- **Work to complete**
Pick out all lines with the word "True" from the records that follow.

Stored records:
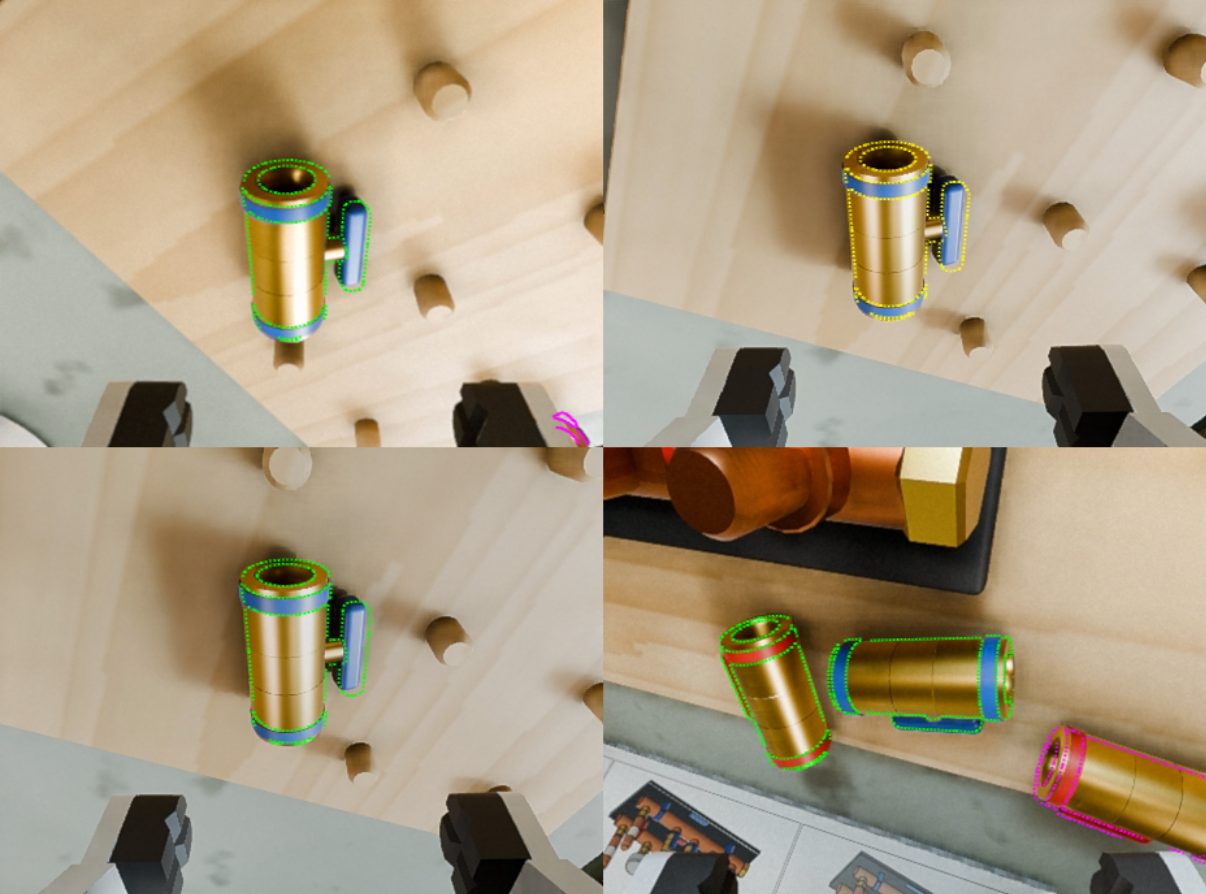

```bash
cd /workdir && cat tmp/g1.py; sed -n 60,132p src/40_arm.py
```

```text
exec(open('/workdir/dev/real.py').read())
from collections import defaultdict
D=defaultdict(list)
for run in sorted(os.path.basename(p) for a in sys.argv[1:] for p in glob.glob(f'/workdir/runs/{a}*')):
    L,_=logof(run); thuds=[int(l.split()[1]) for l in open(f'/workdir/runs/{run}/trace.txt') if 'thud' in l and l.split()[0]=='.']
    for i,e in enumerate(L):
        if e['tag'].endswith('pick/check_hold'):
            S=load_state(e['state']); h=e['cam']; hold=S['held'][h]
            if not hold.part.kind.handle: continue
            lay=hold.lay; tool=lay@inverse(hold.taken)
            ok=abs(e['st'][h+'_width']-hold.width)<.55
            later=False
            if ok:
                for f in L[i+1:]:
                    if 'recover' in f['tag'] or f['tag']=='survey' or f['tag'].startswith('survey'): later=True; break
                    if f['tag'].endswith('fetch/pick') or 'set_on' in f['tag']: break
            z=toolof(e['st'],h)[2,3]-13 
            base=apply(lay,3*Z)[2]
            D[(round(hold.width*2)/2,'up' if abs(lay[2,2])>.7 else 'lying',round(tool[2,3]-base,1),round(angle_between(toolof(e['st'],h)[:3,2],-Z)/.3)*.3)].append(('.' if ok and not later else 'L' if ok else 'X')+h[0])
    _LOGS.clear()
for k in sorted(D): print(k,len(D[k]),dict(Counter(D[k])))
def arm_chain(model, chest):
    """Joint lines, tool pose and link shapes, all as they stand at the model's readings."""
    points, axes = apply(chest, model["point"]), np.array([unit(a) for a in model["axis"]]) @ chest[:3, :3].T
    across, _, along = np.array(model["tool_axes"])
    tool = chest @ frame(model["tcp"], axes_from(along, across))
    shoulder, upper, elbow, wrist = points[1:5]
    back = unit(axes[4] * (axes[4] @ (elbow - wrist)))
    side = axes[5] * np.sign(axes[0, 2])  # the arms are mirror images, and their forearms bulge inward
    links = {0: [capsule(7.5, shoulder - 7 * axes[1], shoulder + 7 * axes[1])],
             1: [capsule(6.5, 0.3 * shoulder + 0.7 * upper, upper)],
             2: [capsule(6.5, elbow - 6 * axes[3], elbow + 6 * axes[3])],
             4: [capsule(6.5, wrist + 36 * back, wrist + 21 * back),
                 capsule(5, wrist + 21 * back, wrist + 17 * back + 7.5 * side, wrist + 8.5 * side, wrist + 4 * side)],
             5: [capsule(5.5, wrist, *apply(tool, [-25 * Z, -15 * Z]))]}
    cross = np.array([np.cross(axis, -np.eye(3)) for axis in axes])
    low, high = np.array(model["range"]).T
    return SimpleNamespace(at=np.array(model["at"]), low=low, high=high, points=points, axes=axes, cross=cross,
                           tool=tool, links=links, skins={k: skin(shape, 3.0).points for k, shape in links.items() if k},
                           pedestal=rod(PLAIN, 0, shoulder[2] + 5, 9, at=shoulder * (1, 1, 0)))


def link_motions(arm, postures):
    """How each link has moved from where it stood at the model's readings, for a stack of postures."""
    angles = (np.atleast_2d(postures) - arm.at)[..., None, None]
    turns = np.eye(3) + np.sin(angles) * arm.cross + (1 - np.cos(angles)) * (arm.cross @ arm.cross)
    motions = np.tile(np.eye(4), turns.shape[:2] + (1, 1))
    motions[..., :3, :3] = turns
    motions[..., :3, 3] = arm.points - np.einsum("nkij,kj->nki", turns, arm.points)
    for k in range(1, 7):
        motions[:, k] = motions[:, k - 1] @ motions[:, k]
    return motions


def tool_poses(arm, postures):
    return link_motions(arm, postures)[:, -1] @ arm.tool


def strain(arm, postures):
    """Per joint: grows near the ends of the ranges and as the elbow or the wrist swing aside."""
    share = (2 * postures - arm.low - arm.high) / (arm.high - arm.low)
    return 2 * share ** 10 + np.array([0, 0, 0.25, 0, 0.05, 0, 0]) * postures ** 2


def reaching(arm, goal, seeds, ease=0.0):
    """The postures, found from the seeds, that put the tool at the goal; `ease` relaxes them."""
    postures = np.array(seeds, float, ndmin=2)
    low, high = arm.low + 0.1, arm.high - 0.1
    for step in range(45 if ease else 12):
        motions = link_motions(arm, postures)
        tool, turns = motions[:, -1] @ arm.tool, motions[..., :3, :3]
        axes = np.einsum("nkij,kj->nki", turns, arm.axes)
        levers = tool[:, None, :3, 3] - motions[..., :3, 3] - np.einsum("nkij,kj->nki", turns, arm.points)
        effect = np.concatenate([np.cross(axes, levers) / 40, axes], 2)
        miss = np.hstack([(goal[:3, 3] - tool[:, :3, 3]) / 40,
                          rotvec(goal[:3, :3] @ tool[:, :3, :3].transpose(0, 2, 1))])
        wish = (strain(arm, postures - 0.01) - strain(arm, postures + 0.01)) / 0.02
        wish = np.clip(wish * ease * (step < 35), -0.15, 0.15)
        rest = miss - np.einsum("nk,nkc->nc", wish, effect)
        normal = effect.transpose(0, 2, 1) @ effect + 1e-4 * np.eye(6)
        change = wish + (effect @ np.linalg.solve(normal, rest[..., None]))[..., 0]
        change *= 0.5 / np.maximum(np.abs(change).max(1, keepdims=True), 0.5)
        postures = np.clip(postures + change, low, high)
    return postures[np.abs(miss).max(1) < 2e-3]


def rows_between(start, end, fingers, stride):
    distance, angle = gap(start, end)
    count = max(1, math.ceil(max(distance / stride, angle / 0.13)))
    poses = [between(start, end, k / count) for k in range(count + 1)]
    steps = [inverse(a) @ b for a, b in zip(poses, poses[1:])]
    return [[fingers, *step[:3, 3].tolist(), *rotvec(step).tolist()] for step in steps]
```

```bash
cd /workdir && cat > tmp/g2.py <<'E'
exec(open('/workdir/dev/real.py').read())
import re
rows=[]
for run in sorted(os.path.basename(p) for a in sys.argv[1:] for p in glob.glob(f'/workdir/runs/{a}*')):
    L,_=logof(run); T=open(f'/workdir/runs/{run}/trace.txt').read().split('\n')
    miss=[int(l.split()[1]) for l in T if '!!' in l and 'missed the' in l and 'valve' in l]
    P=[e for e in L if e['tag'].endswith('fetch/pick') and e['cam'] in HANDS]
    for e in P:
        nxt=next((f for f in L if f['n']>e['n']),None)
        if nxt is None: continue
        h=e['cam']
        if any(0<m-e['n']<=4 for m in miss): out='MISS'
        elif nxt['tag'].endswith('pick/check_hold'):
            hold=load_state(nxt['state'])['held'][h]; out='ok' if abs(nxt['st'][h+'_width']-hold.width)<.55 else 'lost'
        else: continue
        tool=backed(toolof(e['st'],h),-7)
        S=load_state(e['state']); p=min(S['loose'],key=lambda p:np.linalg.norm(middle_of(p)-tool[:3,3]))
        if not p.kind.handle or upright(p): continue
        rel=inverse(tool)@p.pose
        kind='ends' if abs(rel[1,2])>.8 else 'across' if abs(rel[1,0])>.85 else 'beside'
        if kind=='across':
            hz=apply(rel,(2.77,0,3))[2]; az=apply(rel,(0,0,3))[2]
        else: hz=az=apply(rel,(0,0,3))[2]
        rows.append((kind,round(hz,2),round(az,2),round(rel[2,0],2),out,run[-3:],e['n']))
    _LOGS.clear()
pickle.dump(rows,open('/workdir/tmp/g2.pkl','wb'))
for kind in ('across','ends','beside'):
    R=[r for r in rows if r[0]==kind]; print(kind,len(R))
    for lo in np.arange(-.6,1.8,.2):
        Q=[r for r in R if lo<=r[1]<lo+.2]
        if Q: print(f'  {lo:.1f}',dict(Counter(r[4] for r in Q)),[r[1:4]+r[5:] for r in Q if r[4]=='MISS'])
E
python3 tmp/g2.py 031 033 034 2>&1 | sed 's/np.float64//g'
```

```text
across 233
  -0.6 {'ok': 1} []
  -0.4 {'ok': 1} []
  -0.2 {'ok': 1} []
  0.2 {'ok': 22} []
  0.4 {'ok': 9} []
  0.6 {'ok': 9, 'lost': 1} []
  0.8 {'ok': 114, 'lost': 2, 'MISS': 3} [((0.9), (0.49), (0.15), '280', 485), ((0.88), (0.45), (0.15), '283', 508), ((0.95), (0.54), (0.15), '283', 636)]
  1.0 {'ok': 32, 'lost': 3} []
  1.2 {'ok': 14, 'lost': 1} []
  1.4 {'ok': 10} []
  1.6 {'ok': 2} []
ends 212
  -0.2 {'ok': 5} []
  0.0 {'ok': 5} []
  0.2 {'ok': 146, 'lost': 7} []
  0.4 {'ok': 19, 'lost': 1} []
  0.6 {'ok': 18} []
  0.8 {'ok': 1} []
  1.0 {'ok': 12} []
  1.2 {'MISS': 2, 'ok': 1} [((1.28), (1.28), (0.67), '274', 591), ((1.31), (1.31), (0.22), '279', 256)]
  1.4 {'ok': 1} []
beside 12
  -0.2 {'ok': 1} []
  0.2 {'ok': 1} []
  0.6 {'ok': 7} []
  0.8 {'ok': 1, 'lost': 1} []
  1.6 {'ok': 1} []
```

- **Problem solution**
                    if 'recover' in f['tag'] or f['tag']=='survey' or f['tag'].startswith('survey'): later=True; break
        change *= 0.5 / np.maximum(np.abs(change).max(1, keepdims=True), 0.5)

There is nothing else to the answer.